AbitibiBowater : le régime de retraite de milliers de travailleurs compromis

2009/05/07 | Par Pierre Dubuc

La nouvelle est tombée… comme un arbre ! La juge Danièle Mayrand a permis à Abitibi-Bowater de suspendre les paiements mensuels spéciaux de 13 millions qu’elle verse aux fonds de retraite de ses employés. De quoi inquiéter les retraités et les travailleurs qui sont conscients que la multinationale a déjà cumulé un déficit actuariel d’environ 1 milliard 300 millions et que le régime n’est donc capitalisé qu’à environ 70%.

« Cette décision est extrêmement inquiétante », selon Renaud Gagné du SCEP-FTQ, qui représente plus de 7 500 travailleurs et travailleuses d’Abitibi-Bowater et des milliers de retraités. « Le déficit de solvabilité va continuer de s’accumuler et réduire d’autant la rente des retraités advenant une faillite », confie-t-il à l’aut’journal.

Dans le cas d’une faillite, une éventualité à ne pas exclure depuis que la compagnie s’est placée sous la protection de la Loi sur les arrangements avec les créanciers, l’administration du fonds de retraite serait prise en charge par le Régime des rentes mais, nous explique Renaud Gagné, « les rentes seront versées en fonction des montants qui resteront dans la caisse.
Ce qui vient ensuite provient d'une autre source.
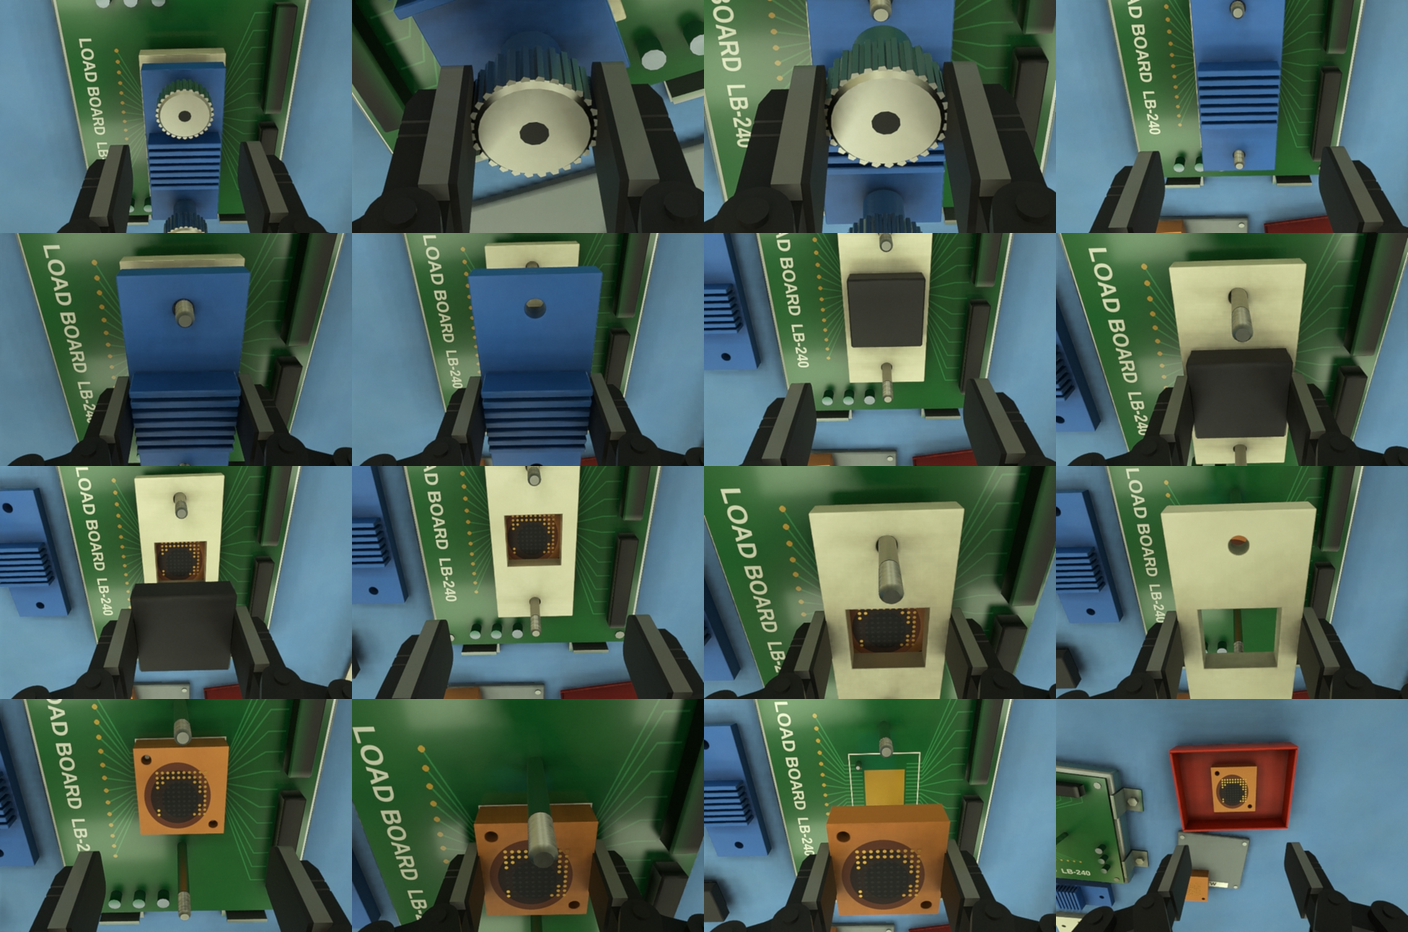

Des retraités qui ont contribué toute leur vie à leur régime seraient privés d’en jouir pleinement. »

Dans le cas où la compagnie réussirait à éviter la faillite, il faudra nécessairement renflouer la caisse. Comme c’est un régime à prestations déterminées, celles-ci ne seraient pas diminuées, précise le permanent syndical, « mais on exigerait des travailleurs toujours actifs d’augmenter leurs contributions. On va leur demander de couper dans leurs salaires, leurs vacances, leurs congés. On imagine facilement les chicanes à venir ».

« D’autant plus, souligne-t-il, que les actionnaires s’en sont mis plein les poches, les cadres ont touché de juteux bonis et que le pdg John Weaver s’est fait voter 22 millions à sa retraite en janvier dernier. »

Renaud Gagné souligne la nécessité de renforcer la protection juridique des régimes de retraite que ce soit via la Loi sur les arrangements avec les créanciers ou par la législation sur les régimes de retraite. « Ce n’est pas normal que nos retraités soient considérés comme de simples créanciers ordinaires », précise-t-il.

M. Gagné craint que cette décision « donne des idées à d’autres employeurs qui ont des difficultés financières. Ce n’est pas normal que l’argent des retraités puisse ainsi servir à d’autres fins », conclut-il en rappelant que les pensions ne sont, après tout, que du salaire différé.